Arrow gas plan questioned
An independent report has raised concerns about the risk of drilling new gas wells near contaminated land.
Gas company Arrow Energy has lodged an application to drill hundreds of gas wells near the contaminated Linc Energy underground coal gasification plant.
Arrow wants to sink 280 coal seam gas (CSG) wells and build 440 kilometres of pipelines near the contaminated Linc Energy underground coal gasification (UCG) plant in southern Queensland.
Linc Energy was fined $4.5 million for serious environmental harm it caused at its experimental UCG site near Chinchilla, where coal was set alight deep underground to create a gas that is collected at the surface.
The company mismanaged the underground fires, causing contaminants such as benzene and naphthalene to be released into the soil, air and groundwater.
There is a 10-kilometre no-go-zone around the Linc site. However, Arrow wants to resume mining in the area for CSG.
An independent report commissioned by the Queensland Department of Environment and Science says Arrow has used some “unduly optimistic estimates” in its proposal. The report said the company had not proved that drilling and depressurisation of underground coal will not cause contamination to spread beyond the former Linc Energy site.
It also questioned groundwater modelling used by Arrow Energy, saying its model “may misrepresent the groundwater flow directions”.
The report said Arrow Energy had not clearly considered both gas and water pressures in its groundwater modelling.
The company was also criticised for relying on information from a single monitoring bore to estimate the hydraulic connectivity between ground formations.

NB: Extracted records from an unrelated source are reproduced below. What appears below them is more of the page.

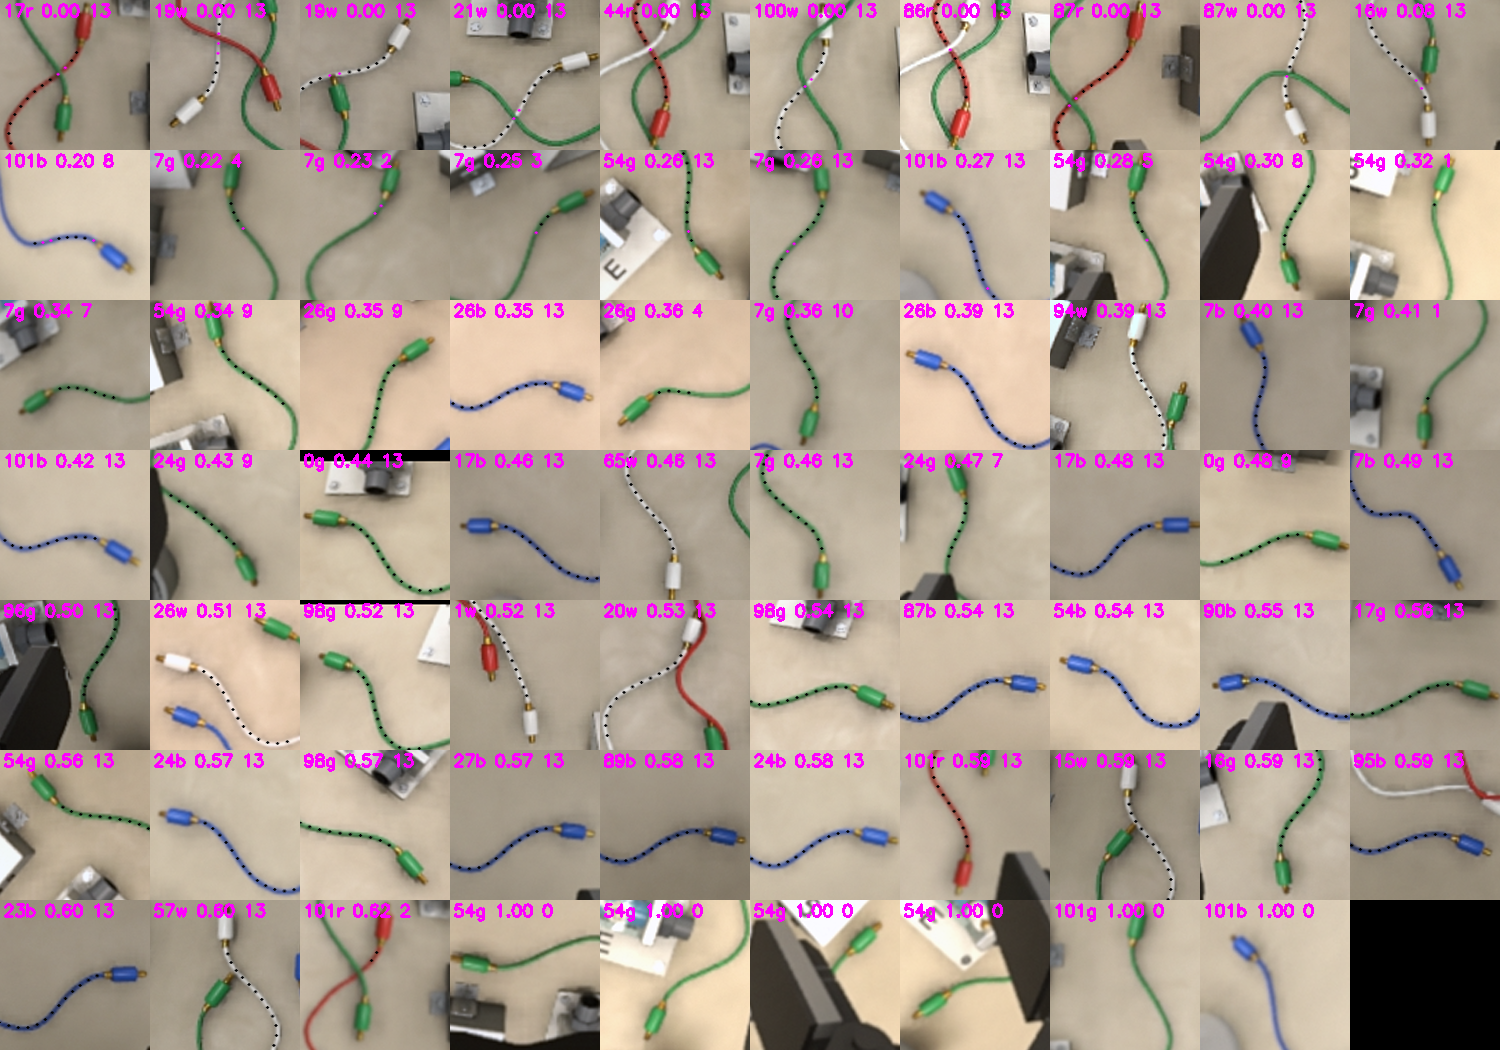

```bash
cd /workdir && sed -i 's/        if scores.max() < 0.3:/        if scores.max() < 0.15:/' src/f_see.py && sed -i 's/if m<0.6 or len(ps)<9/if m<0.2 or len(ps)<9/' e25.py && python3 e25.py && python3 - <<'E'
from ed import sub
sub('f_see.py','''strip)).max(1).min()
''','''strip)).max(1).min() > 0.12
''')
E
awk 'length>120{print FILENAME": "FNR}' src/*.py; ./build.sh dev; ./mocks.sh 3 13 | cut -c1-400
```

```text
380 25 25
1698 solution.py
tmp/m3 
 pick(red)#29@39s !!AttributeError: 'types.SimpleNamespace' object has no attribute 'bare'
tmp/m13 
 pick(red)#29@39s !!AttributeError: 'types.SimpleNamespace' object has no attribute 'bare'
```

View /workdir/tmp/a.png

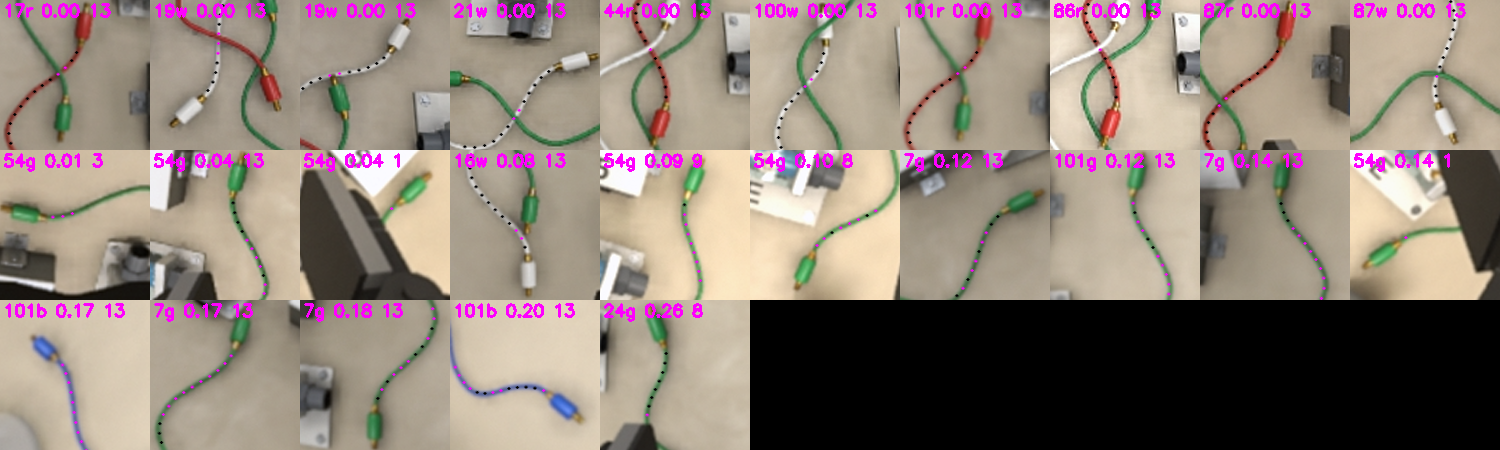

“The underlying geological model is a necessary simplification of a highly complex system and it is considered likely that there will be residual contaminants will remain outside of the gasifiers,” the report said.
“Consequently Arrow's conclusion that there will be no off-site contaminant migration may be incorrect.”
Arrow Energy says the report “largely agrees” with its “modelling on groundwater flow rate, contaminant fate and transport modelling, and that there is little risk of gas migration from the site”.
Former senior Queensland government water manager Tom Crothers, who now works as a private consultant, said the report raises more questions than answers.
“It [the report] is enough to say there are a number of issues which still need to be resolved,” he told the ABC.
“Under the precautionary principle for ecologically sustainable development, the Queensland government should not be giving approval if there's any level of uncertainty as to those impacts.
“If you get mobilisation and transport of those nasties [contamination] from the Linc [Energy] trial, potentially they will contaminate their groundwater supplies.”